When your preferred stock trades 25% below par and a law firm starts sniffing around for misleading statements, your Bitcoin treasury strategy just became everyone's business problem.
The Summary
- Rosen Law Firm is investigating Strategy (formerly MicroStrategy) for potentially misleading investors about business operations, Bitcoin treasury strategy, and associated risks, inviting securities holders to join a potential class action.
- Strategy's STRC preferred stock has crashed 25% below its $100 par value, with just one week until its dividend snapshot date, while bonds trade below par as Bitcoin slides.
- At Bitcoin 2026, Michael Saylor reframed STRC as "digital credit" and hinted at potential Bitcoin sales, signaling a strategic shift from pure accumulation to something that looks uncomfortably like retreat.
- The market is calling Saylor's bluff in real time, testing whether corporate Bitcoin maximalism survives first contact with capital market discipline.
The Signal
The math is straightforward. Strategy's STRC preferred stock is trading around $75, a full quarter below the $100 price Saylor needs to make his capital structure work. That's not a pricing disagreement. That's the market saying the emperor's Bitcoin robes are see-through.
Rosen Law Firm's investigation focuses on whether Strategy and executives made materially misleading statements about the company's Bitcoin treasury strategy, business operations, and profitability. Translation: did they oversell the brilliance of leveraging corporate debt to buy Bitcoin while underselling what happens when Bitcoin doesn't go straight up forever?
"The investigation could trigger broader scrutiny of corporate Bitcoin strategies, potentially affecting market stability and investor confidence."
Here's where it gets interesting. Saylor appeared at Bitcoin 2026 calling STRC "digital credit" and suggested he might actually sell some Bitcoin. This is the same Michael Saylor who turned "buy Bitcoin with corporate treasury" into a personality cult. For him to hint at sales is like the Pope suggesting maybe Sunday Mass is optional.
Arkham Intelligence notes that Saylor faces no immediate forced-sale crisis, which is technically true but misses the point. The crisis isn't mechanical liquidation. The crisis is that the market no longer believes the story.
The real pressure points:
- STRC dividend snapshot is one week away with the stock 25% underwater
- Bonds trading below par signal credit market skepticism
- Legal investigation creates disclosure risk that could accelerate selling
Strategy is now prioritizing debt buybacks over Bitcoin accumulation, which is corporate finance speak for "we're worried about our balance sheet more than our meme stock narrative." That's the shift. From offense to defense.
The broader implication here isn't about one company's overleveraged Bitcoin bet. It's about what happens when corporate treasury strategies become indistinguishable from directional trading. Strategy didn't just buy Bitcoin.
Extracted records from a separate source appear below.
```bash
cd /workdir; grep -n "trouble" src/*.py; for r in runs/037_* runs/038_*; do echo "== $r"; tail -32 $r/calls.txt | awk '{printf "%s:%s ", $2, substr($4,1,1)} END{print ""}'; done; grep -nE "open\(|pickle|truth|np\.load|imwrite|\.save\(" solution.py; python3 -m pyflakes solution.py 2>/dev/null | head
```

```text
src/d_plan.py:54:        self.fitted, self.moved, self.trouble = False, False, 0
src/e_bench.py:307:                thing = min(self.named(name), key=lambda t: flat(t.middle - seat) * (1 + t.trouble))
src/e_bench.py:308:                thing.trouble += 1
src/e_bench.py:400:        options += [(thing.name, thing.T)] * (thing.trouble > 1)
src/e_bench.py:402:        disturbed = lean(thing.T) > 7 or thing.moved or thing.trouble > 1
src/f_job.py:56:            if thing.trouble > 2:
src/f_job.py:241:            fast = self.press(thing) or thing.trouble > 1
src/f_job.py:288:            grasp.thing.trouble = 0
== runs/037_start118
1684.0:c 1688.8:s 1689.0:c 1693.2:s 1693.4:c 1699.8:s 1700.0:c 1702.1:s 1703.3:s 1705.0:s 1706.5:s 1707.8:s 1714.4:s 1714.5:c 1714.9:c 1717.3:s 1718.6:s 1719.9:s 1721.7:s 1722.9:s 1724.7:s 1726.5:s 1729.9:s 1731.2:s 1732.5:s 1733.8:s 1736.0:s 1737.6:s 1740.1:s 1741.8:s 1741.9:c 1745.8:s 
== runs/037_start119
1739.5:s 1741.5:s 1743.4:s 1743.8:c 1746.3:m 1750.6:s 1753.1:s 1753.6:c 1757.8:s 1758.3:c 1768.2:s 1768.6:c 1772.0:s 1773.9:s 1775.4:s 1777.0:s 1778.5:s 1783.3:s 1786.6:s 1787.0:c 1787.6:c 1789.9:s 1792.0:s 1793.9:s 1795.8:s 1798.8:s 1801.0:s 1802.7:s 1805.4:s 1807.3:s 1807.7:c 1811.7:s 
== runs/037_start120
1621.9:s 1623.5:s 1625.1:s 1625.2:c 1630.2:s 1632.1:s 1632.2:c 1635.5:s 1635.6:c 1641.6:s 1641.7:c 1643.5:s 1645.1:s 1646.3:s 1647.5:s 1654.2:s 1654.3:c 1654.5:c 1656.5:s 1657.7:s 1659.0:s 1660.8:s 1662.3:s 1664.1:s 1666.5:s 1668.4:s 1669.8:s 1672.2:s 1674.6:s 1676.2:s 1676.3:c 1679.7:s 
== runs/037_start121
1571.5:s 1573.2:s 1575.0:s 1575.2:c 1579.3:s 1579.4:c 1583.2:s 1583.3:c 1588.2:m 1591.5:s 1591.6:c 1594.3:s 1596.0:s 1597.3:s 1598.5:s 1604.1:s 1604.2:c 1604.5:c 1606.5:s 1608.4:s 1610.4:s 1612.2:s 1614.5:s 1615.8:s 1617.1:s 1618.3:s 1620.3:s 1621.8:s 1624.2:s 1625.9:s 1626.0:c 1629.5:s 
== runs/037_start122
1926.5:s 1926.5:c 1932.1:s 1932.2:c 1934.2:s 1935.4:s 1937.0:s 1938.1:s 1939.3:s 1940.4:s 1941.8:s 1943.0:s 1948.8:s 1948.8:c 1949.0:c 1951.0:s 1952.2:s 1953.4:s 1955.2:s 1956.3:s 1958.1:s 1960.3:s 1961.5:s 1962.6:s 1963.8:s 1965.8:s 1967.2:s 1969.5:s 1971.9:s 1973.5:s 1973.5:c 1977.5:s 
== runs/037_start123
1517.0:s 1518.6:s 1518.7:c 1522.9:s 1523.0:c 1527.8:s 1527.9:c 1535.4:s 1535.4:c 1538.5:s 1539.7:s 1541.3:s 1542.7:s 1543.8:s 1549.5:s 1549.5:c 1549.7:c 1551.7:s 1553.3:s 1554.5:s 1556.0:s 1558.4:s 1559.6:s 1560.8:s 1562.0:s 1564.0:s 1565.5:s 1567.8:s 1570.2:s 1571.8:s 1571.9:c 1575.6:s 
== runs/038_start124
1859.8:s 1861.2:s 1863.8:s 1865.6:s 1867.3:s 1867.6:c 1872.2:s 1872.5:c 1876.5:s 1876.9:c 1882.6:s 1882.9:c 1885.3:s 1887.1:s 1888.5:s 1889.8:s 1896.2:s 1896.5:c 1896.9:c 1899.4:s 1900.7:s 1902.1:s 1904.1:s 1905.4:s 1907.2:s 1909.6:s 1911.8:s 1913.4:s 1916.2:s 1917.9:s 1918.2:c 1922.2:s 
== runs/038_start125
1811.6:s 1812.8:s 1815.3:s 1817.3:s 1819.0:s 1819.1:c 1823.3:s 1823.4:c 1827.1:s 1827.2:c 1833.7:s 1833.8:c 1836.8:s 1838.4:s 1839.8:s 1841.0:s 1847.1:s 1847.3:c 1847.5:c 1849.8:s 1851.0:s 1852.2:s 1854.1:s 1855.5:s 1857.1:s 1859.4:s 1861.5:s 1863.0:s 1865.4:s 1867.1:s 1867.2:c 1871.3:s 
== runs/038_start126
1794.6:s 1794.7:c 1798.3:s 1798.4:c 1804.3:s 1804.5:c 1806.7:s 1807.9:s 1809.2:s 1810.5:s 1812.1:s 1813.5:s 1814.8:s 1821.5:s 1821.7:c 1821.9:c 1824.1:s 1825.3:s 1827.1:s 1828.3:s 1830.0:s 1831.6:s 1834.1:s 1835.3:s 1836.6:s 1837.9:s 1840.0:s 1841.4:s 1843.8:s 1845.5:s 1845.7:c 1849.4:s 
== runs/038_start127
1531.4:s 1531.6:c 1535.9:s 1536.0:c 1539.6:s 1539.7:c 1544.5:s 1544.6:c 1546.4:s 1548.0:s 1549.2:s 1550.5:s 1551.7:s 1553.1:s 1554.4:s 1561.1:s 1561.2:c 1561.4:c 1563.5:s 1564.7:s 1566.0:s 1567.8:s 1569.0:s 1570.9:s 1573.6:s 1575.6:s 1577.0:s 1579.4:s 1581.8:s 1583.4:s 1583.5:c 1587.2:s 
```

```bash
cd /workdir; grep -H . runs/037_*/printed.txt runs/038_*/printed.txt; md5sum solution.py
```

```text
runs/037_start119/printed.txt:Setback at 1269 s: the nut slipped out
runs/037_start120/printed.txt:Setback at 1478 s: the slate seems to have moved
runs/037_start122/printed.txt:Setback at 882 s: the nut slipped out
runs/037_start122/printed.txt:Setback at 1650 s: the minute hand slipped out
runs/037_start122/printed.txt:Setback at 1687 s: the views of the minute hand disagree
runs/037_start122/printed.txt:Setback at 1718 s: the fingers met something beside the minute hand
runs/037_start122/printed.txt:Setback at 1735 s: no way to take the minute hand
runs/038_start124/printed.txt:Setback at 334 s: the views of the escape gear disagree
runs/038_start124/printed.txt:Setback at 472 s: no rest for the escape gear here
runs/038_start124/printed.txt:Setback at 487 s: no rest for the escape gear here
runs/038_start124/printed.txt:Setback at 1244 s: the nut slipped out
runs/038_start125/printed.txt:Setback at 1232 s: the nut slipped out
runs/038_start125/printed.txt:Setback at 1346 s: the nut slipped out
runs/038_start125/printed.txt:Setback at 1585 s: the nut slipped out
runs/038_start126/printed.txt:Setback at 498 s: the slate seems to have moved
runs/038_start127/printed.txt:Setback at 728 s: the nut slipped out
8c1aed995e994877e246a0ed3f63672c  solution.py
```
They financialized it, leveraged it, and turned it into a recursive capital structure where the stock price feeds the Bitcoin buying feeds the stock price.
The Implication
If you hold Strategy securities, pay attention to the Rosen investigation timeline. Class actions move slowly, but discovery moves facts into public view. If there were material omissions about downside risk or liquidity scenarios, they'll surface.
More broadly, watch how other corporate Bitcoin treasuries react. Strategy was the template. If the template breaks, the copycats have to explain why their version won't break the same way. The era of "just buy Bitcoin with corporate cash and watch the stock price moon" is entering its stress test phase. The companies that survive will be the ones that actually generate cash flow and treat Bitcoin as treasury diversification, not as the entire business model.